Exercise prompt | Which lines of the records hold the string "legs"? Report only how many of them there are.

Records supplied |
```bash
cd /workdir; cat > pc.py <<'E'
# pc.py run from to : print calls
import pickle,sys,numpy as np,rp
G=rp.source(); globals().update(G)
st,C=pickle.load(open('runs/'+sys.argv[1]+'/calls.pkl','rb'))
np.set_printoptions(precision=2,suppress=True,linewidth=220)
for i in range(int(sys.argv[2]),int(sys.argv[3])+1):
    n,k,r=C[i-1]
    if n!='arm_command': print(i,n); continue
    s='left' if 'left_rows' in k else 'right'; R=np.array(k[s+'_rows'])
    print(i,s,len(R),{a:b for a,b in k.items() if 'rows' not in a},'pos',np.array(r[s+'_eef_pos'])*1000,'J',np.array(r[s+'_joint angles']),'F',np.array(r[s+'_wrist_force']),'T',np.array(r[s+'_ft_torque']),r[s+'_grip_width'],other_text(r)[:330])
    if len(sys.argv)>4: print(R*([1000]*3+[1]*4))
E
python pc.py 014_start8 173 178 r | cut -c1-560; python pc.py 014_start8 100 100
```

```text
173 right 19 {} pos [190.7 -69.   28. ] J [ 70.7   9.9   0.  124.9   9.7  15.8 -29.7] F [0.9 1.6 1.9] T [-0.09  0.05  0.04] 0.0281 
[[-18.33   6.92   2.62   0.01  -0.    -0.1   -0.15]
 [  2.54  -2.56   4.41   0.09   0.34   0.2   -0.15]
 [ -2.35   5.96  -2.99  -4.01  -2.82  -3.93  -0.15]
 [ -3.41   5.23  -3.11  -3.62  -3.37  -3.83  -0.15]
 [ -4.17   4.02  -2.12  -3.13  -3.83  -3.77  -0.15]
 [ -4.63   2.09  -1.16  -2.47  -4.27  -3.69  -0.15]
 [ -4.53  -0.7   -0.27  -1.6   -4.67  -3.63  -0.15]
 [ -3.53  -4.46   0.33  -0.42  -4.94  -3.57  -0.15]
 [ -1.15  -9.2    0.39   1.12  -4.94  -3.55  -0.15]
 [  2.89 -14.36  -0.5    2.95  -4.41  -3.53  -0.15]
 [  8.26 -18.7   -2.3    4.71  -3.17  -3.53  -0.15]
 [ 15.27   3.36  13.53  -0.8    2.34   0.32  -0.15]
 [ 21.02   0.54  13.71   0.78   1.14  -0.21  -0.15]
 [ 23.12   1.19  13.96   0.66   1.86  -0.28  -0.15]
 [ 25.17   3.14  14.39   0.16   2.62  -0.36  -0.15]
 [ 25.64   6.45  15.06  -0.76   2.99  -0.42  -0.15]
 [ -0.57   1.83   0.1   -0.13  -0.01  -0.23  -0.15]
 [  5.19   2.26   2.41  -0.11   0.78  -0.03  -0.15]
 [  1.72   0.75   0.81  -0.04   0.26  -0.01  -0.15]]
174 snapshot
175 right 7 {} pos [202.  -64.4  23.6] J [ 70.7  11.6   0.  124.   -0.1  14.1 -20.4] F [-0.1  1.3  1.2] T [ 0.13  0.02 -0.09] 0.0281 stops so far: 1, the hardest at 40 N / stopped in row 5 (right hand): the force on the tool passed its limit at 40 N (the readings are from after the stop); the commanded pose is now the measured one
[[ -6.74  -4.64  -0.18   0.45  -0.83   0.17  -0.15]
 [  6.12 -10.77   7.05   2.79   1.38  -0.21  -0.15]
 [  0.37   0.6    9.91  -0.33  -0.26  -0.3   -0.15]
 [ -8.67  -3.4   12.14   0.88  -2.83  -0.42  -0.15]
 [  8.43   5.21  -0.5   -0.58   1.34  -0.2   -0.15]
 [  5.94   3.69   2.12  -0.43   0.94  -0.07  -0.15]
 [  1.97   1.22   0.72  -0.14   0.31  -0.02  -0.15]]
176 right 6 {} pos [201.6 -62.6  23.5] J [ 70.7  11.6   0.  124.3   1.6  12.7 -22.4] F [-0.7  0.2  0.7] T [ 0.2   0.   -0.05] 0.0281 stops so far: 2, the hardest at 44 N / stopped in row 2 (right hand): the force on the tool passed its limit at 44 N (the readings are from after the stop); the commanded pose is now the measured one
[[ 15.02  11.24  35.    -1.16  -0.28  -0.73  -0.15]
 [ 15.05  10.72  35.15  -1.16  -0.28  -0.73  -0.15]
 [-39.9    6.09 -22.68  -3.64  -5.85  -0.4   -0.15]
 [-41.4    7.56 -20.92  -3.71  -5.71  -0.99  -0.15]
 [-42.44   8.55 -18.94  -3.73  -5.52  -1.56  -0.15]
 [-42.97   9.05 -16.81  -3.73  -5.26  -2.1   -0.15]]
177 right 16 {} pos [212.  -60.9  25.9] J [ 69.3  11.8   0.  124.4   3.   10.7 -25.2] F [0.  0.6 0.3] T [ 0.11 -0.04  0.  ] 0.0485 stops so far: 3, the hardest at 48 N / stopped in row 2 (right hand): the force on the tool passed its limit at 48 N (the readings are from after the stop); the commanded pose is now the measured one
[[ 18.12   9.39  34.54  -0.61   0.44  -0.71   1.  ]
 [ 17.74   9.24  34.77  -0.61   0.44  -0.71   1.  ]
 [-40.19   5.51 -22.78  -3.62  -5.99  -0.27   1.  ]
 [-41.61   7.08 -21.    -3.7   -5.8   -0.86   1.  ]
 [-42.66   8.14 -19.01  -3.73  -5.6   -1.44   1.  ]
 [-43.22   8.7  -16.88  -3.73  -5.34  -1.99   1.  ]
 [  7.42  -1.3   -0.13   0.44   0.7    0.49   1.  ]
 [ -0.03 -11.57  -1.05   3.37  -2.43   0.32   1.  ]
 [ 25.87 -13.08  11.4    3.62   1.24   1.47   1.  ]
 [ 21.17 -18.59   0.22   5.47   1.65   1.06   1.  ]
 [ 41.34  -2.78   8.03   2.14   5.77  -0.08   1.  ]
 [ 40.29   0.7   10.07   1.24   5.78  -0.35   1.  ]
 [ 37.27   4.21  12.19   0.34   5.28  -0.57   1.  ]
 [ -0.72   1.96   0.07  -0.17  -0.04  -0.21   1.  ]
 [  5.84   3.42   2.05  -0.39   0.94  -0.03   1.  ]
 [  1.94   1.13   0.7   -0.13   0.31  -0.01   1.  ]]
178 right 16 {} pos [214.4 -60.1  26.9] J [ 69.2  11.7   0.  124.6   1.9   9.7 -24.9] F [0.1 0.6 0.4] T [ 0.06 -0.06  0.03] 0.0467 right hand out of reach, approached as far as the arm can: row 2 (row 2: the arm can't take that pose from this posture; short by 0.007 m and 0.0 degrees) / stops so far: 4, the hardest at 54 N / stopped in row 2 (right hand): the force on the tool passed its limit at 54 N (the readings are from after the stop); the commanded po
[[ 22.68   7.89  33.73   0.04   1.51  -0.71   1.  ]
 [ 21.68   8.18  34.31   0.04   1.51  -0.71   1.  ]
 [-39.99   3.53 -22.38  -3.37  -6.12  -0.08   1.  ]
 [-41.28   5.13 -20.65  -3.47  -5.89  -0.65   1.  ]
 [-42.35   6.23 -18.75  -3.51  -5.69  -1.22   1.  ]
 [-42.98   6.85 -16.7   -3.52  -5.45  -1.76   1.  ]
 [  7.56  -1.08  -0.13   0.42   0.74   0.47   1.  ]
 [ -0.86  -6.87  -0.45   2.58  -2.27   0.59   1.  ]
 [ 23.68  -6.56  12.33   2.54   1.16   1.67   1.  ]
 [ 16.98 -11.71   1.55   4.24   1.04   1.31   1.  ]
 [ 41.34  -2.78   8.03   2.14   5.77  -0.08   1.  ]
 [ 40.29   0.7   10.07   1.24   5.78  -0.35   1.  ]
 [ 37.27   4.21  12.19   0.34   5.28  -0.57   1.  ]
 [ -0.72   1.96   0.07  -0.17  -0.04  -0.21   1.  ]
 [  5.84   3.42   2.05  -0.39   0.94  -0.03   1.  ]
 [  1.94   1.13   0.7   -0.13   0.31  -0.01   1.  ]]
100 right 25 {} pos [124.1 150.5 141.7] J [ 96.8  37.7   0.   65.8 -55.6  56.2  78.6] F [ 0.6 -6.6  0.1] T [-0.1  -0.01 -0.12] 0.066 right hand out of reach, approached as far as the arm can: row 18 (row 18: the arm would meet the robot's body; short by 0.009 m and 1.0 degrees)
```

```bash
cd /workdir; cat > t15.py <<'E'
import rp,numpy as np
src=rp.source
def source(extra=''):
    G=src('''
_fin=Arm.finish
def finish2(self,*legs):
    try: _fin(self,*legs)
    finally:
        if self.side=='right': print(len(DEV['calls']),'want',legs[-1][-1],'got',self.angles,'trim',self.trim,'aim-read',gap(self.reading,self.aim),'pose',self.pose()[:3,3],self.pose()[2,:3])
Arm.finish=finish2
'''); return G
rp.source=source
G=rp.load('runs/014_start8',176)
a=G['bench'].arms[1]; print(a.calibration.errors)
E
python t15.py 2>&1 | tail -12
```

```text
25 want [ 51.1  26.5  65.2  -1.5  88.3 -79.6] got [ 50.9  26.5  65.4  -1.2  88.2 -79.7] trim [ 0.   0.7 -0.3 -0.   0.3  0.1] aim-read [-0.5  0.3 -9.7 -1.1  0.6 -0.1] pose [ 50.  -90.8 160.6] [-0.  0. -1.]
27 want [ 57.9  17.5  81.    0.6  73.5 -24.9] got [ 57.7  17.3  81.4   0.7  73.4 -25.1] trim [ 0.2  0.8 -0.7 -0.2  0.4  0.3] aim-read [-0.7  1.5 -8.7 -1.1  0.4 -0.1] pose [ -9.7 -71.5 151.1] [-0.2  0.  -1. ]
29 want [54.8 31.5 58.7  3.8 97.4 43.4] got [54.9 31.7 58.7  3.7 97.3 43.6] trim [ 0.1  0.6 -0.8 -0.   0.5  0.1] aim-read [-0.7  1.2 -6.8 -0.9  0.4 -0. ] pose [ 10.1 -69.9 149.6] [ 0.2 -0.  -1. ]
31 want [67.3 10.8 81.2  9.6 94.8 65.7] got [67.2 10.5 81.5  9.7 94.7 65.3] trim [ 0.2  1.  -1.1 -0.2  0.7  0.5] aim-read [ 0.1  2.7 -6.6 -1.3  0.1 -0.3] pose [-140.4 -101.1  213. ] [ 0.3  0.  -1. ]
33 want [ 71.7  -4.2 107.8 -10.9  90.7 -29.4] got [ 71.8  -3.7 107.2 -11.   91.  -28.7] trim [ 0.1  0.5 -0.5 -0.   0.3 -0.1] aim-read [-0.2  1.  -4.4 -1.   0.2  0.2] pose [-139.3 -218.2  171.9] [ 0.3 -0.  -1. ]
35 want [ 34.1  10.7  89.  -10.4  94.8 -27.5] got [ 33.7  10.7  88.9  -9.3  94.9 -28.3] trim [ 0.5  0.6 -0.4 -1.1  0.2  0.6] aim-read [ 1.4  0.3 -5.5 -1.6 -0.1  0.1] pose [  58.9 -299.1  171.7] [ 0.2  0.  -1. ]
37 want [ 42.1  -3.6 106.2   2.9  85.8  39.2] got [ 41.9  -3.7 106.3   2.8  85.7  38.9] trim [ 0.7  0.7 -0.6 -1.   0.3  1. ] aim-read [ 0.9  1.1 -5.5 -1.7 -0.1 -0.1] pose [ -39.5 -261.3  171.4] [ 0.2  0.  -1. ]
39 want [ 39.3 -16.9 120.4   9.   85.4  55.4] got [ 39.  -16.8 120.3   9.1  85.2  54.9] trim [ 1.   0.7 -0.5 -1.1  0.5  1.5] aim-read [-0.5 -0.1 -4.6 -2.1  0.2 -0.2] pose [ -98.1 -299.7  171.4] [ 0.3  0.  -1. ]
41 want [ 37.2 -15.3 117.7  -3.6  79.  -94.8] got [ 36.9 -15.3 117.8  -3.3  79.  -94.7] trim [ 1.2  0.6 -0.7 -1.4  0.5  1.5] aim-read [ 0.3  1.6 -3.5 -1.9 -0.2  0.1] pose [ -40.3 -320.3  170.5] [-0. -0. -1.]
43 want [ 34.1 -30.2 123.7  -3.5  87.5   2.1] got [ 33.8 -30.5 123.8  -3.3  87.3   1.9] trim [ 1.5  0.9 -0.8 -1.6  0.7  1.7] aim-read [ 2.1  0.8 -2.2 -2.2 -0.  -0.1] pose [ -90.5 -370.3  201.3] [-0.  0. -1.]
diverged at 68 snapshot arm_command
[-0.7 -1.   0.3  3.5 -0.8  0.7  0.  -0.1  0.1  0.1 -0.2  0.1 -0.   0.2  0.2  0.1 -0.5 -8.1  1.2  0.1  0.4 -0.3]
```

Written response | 3